Tetapi importasi alat-alat militer saja tidak cukup, karena mereka juga memerlukan tenaga-tenaga mahir untuk mengendalikan peralatan tersebut. Akhirnya merekapun mengirimkan putra terbaik mereka ke institut-institut pendidikan di Barat. Sekembalinya ke tanah air, mereka mendapati bahwa keahlian yang mereka miliki tidak dapat dipraktekkan melainkan system pendidikan yang ada juga diperbaharui. Akhirnya, dilakukan pembaruan pendidikan. Tapi itu saja tidak cukup, karena ia juga menuntut pembaruan politik. Begitulah seterusnya hingga akhirnya Kemal Attartuk membubarkan Daulah Islamiyyah ‘Utsmaniyyah dan mendirikan Negara Turki berideologikan sekularisme. Proses westernisasi pun berjalan dan segala yang berbau agama segera dihabisi. Hampir satu abad Negara Turki sekuler sudah berdiri namun hingga hari ini sebuah Turki tidak ada bedanya dengan Negara dunia ketiga yang lain, terbelakang dari segi pendidikan dan terpuruk dari sisi ekonomi.[7]
Dari kasus Turki ini kita mendapat pelajaran bahwa sekularisasi dan liberisasi ala Barat tidak akan mengundang barakah hidup, sehingga alih-alih memperoleh kemajuan, malah yang terjadi keterpurukan dan ketertinggalan dalam berbagai lini kehidupan.
3.    Pluralisme
Tantangan dakwah yang tidak kalah berbahaya selain sekularisme dan liberalism adalah pluralism.
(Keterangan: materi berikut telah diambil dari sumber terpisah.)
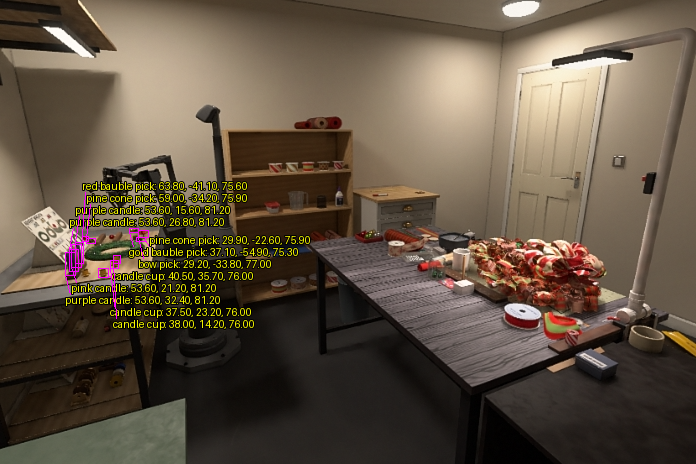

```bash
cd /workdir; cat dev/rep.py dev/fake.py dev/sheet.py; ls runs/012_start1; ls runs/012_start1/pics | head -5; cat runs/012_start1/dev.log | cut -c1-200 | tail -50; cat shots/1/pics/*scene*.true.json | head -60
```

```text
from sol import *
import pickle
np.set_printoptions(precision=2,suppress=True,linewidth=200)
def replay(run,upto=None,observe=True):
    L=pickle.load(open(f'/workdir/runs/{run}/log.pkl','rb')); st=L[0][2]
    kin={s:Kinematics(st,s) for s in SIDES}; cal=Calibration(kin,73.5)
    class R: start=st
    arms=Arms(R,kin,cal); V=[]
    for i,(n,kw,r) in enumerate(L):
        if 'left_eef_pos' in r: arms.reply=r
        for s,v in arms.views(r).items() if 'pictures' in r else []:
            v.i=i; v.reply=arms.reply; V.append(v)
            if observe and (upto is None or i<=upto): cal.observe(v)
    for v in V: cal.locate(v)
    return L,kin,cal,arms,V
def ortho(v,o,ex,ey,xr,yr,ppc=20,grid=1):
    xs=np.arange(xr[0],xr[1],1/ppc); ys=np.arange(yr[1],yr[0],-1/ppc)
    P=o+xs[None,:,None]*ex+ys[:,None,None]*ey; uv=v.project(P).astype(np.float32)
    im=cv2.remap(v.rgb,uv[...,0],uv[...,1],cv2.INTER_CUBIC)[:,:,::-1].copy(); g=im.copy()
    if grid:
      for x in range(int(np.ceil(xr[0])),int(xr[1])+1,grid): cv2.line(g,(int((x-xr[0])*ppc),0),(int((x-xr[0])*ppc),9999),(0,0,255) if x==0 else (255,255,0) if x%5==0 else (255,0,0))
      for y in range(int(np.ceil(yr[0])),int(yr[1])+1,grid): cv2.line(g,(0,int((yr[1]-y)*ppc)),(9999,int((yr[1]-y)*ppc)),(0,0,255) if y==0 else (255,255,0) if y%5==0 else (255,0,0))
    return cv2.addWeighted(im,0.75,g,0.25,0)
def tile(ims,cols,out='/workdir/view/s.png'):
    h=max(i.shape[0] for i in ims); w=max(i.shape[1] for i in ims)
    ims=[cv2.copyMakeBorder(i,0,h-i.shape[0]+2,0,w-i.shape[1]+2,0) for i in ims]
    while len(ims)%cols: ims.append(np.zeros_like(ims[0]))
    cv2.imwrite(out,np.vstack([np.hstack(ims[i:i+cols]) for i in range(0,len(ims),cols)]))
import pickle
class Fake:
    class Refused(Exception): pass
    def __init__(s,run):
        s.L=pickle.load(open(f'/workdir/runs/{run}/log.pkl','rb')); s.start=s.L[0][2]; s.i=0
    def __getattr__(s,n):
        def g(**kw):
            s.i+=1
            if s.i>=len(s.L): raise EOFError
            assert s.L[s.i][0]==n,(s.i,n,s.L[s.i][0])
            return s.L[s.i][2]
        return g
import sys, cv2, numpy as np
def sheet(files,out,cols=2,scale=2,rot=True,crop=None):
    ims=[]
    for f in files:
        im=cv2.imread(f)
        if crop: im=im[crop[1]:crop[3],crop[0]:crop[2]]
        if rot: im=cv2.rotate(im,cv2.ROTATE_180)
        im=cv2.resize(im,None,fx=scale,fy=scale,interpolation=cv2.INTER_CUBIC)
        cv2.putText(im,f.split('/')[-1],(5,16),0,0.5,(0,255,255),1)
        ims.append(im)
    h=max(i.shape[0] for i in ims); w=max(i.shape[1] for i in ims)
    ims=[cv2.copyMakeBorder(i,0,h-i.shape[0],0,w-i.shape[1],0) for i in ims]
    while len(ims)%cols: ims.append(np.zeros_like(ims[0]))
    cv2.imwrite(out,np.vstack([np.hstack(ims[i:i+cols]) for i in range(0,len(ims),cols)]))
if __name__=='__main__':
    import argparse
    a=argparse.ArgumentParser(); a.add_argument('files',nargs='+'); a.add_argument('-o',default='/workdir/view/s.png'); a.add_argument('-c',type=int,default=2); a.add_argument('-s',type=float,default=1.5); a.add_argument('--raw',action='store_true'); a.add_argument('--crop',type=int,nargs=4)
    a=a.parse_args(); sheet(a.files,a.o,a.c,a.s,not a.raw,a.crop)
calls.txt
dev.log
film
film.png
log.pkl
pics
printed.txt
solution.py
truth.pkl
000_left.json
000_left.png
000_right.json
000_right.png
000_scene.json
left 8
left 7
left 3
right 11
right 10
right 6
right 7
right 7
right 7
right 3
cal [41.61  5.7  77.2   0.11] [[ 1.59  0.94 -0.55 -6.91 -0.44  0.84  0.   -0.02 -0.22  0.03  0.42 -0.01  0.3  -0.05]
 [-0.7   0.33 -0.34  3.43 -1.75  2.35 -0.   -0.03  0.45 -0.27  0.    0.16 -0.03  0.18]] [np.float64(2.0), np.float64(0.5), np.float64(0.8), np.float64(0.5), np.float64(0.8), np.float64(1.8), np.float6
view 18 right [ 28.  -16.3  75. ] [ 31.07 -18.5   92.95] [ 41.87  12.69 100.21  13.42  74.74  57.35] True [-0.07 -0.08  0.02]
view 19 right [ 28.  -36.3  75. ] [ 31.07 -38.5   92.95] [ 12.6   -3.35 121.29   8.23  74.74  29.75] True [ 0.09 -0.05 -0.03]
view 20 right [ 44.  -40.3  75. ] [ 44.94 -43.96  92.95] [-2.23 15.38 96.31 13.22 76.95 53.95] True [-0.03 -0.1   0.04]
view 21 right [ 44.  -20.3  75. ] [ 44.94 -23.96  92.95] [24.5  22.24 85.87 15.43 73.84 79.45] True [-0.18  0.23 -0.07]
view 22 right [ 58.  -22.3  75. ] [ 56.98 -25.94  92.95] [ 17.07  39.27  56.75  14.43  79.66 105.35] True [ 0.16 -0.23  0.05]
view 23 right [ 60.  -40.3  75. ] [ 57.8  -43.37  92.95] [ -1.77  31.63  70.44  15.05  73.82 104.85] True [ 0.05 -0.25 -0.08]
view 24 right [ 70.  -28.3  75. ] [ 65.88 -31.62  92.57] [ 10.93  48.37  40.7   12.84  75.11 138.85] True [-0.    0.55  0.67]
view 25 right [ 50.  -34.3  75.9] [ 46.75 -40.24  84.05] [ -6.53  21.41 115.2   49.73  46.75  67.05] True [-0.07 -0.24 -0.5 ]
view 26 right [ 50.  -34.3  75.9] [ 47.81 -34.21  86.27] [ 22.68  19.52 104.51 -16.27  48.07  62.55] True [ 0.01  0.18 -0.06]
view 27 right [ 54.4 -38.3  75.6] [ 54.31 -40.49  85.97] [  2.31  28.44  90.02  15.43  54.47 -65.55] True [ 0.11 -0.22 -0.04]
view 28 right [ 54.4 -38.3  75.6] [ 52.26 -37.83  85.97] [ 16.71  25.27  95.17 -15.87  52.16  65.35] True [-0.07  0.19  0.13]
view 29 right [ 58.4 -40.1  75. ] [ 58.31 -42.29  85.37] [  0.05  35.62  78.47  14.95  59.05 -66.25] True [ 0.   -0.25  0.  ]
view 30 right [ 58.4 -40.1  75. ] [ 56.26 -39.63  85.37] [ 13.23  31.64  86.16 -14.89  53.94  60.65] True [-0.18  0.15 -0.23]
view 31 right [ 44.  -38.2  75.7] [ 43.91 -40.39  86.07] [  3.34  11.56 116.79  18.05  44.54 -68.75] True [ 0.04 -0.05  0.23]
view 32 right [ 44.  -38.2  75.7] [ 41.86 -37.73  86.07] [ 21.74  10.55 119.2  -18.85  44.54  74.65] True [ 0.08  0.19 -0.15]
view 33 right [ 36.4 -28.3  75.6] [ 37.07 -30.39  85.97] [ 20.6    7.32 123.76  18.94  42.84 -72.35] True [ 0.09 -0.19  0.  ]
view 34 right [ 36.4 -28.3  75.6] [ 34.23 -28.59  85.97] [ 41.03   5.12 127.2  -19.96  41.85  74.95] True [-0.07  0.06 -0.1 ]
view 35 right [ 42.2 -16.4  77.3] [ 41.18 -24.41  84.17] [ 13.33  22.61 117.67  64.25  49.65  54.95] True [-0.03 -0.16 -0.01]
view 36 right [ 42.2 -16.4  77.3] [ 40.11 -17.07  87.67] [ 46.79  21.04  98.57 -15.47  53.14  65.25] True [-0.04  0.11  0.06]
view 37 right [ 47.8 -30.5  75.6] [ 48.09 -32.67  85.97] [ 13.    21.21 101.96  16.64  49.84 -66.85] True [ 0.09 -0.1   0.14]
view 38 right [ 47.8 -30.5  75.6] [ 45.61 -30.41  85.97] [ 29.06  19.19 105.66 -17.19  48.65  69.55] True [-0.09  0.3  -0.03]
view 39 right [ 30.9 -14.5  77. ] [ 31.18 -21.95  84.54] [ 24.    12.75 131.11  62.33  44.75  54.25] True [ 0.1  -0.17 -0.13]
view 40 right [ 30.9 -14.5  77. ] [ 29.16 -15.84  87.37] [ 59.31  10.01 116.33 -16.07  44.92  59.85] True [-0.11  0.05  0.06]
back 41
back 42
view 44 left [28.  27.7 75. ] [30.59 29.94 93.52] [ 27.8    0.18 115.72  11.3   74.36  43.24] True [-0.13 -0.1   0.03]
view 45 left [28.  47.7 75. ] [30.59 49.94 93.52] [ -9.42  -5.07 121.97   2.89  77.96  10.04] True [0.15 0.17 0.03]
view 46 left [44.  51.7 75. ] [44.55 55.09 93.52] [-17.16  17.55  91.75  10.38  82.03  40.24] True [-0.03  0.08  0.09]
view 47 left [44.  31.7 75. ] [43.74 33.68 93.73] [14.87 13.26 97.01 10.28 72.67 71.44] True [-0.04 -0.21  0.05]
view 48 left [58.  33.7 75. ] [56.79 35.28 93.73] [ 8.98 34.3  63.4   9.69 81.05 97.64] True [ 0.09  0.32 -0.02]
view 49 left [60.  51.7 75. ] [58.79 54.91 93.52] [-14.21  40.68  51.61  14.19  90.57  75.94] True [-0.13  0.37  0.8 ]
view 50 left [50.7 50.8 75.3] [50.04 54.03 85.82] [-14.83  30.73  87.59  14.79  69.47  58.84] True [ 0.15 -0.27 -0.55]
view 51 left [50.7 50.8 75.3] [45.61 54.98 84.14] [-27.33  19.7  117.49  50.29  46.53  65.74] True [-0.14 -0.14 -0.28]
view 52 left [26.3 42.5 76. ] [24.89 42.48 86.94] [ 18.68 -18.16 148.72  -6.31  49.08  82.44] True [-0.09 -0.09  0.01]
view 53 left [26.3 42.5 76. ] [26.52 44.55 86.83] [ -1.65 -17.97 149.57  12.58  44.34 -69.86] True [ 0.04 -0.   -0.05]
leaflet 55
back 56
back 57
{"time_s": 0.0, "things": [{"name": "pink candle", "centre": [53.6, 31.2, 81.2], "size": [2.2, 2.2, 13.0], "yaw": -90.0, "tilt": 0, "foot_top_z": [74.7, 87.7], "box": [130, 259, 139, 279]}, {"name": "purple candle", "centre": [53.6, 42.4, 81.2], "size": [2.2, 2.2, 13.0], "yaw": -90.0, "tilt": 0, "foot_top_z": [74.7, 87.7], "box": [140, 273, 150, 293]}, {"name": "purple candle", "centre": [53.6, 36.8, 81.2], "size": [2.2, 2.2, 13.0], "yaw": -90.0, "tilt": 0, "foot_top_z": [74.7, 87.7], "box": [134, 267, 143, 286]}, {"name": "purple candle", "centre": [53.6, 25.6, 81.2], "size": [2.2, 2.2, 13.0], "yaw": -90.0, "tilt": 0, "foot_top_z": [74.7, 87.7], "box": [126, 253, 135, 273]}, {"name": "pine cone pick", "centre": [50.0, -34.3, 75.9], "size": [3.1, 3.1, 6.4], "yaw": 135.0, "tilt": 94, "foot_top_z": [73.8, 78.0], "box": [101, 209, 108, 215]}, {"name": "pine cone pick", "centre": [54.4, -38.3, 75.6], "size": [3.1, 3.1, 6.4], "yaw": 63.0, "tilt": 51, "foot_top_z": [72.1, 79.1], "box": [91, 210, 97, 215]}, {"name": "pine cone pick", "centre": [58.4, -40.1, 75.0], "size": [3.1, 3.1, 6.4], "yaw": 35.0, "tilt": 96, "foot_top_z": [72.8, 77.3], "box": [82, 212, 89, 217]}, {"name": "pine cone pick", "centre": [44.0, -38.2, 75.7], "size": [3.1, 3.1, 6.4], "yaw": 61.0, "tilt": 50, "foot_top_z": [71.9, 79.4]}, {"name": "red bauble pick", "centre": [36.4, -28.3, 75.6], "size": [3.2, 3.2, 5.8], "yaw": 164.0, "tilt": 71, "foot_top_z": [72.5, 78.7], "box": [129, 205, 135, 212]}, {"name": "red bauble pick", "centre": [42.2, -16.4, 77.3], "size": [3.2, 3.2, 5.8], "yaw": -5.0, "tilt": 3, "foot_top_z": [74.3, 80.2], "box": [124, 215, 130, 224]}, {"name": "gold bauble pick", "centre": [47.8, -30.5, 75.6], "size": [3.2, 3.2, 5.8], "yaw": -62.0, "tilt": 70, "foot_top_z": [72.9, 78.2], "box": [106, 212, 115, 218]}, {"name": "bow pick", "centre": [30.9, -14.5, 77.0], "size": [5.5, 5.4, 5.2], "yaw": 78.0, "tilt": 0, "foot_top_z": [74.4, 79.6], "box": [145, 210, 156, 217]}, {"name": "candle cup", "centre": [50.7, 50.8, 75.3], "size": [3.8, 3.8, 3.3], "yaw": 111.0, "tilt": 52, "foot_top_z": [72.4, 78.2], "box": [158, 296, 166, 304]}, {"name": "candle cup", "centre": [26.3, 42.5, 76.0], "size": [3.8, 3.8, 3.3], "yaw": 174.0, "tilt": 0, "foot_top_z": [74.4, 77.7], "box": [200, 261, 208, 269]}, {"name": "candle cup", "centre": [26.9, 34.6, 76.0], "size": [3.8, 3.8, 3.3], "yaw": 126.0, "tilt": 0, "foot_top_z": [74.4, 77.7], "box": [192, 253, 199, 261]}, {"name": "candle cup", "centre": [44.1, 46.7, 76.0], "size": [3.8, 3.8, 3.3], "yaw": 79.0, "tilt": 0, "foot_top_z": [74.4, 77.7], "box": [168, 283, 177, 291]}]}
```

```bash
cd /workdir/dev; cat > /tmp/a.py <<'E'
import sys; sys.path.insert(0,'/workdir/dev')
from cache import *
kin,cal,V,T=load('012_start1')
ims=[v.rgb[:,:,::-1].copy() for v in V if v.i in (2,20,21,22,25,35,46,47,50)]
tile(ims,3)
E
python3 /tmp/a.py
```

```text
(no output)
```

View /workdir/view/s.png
Karena pada hakikatnya ketiga istilah ini merupakan satu mata rantai yang saling menghubungkan antara satu dengan lainnya. Maksudnya, bila orang telah dihinggapi paham sekuler dan berpola piker liberal tentu sudah dapat ditebak, bahwa iapun akan menjadi pluralis dalam pandangan keberagamaannya. Ia pasti mempunya worldview yang tidak islami lagi.
Menurut Anis Malim Thoha dalam Tren Pluralisme Agama, kata pluralism berasal dari plural yang berarti jamak atau lebih dari satu. Dalam kamus bahasa Inggris, pluralism memiliki tiga pengertian, yaitu (1) Pengertian kegerejaan, dengan makna [i] sebutan untuk orang yang memegang lebih dari satu jabatan dalam struktur kegerejaan, dan atau [ii] memegang dua jabatan atau lebih secara bersamaan, baik bersifat kegerejaan maupun non kegerejaan. (2) Pengertian filosofis, yaitu system pemikiran yang mengakui adanya landasan pemikiran yang mendasar yang lebih dari satu. (3) Pengertian sosio-politis, yaitu suatu system yang mengakui koeksistensi keragaman kelompok, baik bercorak ras, suku, aliran, maupun partai dengan tetap menjunjung tinggi aspek-aspek perbedaan yang sangat karakteristik diantara kelompok-kelompok tersebut.
Ketika disandingkan dengan agama, maka pengertian ‘pluralisme agama’ adalah koeksistensi (kondisi hidup bersama) antar-agama yang berbeda-beda dalam satu komunitas, dengan tetap mempertahankan ciri-ciri spesifik atau ajaran masing-masing.[8]
Namun pada tataran implikasinya, pluralism agama didasarkan pada asumsi bahwa semua agama adalah jalan yang sama-sama sah menuju Tuhan yang sama. Jadi, menurut penganut paham ini, semua agama adalah jalan yang berbeda-beda menuju Tuhan yang sama. Dengan kata lain, menurut mereka, agama adalah persepsi relative terhadap Tuhan yang mutlak, sehingga dengan demikian setiap pemeluk agama tidak boleh mengklaim atau meyakini bahwa agamanya sendiri yang benar. Bahkan, menurut Charles Kimball, salah satu ciri agama jahat (evil) adalah agama yang memiliki klaim kebenaran mutlak (absolute truth claim) atas agamanya sendiri.[9]
Pemahan seperti ini jelas bertentangan dengan Al-Qur’an ayat 18 yang mengatakan bahwa agama yang diridhai disisi Allah hanyalah Islam. Allah berfirman:
إِنَّ الدِّينَ عِنْدَ اللَّهِ الْإِسْلَامُ وَمَا اخْتَلَفَ الَّذِينَ أُوتُوا الْكِتَابَ إِلَّا مِنْ بَعْدِ مَا جَاءَهُمُ الْعِلْمُ بَغْيًا بَيْنَهُمْ وَمَنْ يَكْفُرْ بِآَيَاتِ اللَّهِ فَإِنَّ اللَّهَ سَرِيعُ الْحِسَابِ .
“Sesungguhnya agama (yang diridhai) di sisi Allah hanyalah Islam. Tiada berselisih orang-orang yang telah diberi Al-Kitab kecuali sesudah datang pengetahuan kepada mereka, karena kedengkian (yang ada) di antara mereka. Barangsiapa yang kafir terhadap ayat-ayat Allah sesungguhnya Allah sangat cepat hisab-Nya. (Q.S. Ali Imran, ayat 19)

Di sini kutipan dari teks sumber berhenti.